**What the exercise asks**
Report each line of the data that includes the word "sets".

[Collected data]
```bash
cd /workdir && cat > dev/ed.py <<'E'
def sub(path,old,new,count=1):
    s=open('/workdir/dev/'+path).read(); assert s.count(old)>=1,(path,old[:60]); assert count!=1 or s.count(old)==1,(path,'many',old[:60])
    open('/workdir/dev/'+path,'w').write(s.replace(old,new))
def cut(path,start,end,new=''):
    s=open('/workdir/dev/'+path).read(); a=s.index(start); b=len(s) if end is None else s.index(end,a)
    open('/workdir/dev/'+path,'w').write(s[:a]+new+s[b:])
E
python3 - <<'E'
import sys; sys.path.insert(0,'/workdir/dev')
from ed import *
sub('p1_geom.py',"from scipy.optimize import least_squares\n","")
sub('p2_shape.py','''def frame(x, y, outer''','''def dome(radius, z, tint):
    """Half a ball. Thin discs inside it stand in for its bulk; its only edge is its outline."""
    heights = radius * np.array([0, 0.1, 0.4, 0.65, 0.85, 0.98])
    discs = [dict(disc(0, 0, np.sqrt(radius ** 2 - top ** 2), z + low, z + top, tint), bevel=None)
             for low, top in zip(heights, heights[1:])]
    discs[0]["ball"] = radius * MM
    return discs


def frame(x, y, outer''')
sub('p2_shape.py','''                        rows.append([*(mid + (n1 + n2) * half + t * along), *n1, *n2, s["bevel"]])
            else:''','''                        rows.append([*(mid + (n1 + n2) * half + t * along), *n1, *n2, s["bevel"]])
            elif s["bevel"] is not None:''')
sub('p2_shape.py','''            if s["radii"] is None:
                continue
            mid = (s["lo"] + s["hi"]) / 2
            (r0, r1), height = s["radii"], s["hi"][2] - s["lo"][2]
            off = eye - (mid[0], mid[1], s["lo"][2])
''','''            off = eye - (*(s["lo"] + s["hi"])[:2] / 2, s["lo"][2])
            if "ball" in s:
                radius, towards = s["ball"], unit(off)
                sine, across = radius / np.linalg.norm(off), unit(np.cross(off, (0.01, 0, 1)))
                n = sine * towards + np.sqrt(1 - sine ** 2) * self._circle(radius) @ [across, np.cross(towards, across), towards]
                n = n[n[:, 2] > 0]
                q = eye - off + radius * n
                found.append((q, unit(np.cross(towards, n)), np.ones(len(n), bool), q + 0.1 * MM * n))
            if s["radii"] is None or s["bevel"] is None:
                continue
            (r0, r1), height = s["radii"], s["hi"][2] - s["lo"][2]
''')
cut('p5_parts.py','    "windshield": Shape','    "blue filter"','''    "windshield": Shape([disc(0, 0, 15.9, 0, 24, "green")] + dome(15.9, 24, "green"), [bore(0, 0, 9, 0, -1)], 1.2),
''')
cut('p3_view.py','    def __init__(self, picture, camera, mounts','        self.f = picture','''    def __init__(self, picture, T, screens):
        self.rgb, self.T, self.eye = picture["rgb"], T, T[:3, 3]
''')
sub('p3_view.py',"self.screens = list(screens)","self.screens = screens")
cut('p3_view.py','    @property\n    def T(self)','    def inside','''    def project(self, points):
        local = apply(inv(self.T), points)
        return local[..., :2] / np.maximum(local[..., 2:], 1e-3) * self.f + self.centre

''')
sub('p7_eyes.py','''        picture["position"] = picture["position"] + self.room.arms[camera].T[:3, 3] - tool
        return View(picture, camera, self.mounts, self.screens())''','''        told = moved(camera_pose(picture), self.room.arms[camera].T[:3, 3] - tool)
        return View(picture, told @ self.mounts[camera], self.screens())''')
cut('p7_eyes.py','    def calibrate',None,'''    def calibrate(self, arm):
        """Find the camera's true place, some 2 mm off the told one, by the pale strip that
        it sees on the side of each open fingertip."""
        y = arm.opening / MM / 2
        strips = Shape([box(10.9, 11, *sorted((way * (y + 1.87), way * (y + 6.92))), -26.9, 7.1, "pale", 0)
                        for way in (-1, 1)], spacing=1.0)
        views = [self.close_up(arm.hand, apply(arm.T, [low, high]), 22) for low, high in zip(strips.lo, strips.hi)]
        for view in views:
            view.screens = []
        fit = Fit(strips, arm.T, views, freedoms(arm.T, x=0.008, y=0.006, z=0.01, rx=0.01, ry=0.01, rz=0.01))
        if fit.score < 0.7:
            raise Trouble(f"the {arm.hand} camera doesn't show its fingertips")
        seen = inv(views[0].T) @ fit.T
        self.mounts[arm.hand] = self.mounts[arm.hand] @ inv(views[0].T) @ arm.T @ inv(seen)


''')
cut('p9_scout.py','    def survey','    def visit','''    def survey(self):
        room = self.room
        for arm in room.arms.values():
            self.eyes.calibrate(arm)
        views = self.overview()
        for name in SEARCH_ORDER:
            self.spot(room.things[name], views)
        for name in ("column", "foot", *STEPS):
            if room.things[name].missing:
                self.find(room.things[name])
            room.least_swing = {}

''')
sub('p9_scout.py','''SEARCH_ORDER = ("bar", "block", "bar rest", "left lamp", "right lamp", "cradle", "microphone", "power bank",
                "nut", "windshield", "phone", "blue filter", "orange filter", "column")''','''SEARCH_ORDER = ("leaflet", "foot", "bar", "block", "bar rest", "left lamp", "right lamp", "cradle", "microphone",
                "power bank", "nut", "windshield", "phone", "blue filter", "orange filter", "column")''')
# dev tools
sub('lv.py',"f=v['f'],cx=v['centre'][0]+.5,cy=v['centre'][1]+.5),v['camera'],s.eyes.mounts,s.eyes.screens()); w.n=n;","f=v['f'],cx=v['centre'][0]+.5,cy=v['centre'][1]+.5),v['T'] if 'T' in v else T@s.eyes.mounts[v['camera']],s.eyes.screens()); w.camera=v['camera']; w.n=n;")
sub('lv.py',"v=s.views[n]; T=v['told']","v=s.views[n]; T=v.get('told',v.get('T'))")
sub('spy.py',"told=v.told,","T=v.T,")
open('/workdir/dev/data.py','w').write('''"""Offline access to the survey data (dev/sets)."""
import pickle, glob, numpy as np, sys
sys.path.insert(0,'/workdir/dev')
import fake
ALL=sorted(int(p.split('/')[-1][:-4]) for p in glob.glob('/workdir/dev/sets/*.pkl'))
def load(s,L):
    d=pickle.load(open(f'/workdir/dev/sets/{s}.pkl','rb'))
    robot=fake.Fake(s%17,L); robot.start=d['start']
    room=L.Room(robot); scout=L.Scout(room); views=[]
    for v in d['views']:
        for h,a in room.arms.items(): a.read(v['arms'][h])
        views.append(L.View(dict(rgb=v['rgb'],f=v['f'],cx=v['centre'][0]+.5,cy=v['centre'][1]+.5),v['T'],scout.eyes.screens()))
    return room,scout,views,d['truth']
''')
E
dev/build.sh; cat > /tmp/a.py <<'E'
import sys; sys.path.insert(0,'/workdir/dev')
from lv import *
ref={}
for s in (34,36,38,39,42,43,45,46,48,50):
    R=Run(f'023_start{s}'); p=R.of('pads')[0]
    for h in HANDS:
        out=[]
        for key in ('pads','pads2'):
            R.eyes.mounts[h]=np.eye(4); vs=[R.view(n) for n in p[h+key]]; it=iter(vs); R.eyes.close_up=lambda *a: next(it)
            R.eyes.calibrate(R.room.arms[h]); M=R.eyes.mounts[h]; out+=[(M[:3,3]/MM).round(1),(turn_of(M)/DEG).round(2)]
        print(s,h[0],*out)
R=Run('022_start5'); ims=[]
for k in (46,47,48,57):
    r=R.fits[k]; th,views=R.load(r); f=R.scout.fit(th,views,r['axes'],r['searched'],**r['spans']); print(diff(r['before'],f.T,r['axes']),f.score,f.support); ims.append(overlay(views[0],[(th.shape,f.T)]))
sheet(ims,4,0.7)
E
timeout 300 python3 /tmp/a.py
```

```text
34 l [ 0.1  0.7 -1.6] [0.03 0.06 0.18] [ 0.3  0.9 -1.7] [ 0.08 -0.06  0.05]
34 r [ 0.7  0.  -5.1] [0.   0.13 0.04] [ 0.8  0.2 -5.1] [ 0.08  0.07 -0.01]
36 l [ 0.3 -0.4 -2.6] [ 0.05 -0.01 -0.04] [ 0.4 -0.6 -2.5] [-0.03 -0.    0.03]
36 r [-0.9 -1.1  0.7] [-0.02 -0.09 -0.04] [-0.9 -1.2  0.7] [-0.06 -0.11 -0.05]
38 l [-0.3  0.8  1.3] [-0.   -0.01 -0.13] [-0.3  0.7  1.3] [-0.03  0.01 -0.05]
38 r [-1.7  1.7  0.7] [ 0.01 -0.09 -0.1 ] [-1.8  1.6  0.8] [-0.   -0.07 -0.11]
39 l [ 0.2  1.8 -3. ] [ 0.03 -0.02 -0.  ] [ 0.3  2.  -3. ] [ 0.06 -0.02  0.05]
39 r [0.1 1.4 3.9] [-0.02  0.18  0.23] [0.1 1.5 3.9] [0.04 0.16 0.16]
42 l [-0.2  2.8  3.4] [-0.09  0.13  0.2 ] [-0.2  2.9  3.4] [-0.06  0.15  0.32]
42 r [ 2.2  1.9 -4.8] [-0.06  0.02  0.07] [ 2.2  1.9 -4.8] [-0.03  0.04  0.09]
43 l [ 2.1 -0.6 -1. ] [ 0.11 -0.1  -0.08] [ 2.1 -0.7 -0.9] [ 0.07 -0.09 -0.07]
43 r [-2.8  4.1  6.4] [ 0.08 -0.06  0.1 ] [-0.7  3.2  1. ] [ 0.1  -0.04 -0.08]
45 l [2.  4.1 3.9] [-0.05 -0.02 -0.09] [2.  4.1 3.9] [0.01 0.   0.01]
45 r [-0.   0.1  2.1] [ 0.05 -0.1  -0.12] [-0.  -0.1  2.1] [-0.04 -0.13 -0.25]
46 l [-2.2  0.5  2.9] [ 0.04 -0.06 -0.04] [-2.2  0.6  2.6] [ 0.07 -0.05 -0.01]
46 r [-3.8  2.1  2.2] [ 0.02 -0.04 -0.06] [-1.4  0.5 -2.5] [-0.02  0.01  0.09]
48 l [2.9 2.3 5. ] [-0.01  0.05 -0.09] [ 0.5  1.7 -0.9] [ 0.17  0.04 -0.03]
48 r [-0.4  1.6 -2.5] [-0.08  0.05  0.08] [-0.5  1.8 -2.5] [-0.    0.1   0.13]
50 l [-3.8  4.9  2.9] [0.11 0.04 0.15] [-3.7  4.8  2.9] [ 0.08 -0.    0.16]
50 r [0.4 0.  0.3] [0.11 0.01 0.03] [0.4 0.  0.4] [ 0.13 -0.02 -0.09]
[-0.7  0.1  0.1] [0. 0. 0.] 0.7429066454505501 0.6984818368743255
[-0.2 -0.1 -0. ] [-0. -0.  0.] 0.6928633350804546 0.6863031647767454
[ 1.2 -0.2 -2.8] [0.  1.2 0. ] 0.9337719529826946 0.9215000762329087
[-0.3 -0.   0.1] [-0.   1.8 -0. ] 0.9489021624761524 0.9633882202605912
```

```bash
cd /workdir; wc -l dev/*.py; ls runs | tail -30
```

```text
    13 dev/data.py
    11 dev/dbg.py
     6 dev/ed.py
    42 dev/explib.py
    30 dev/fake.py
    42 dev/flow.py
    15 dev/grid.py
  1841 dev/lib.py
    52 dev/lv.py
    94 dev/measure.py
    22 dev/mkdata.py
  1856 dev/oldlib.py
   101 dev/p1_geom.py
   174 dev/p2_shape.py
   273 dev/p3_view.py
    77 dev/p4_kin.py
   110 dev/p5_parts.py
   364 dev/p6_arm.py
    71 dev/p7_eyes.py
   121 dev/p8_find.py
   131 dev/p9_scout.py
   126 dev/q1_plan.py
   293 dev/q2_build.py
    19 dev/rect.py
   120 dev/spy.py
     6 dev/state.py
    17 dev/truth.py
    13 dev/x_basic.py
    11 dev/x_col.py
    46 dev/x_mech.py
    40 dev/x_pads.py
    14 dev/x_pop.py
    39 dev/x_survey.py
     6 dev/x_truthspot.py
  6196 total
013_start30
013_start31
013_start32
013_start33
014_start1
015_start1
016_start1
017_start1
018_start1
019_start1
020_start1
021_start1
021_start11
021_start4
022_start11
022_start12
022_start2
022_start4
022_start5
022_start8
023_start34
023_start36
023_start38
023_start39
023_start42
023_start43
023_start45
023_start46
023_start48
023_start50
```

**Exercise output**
open('/workdir/dev/data.py','w').write('''"""Offline access to the survey data (dev/sets)."""
ALL=sorted(int(p.split('/')[-1][:-4]) for p in glob.glob('/workdir/dev/sets/*.pkl'))
    d=pickle.load(open(f'/workdir/dev/sets/{s}.pkl','rb'))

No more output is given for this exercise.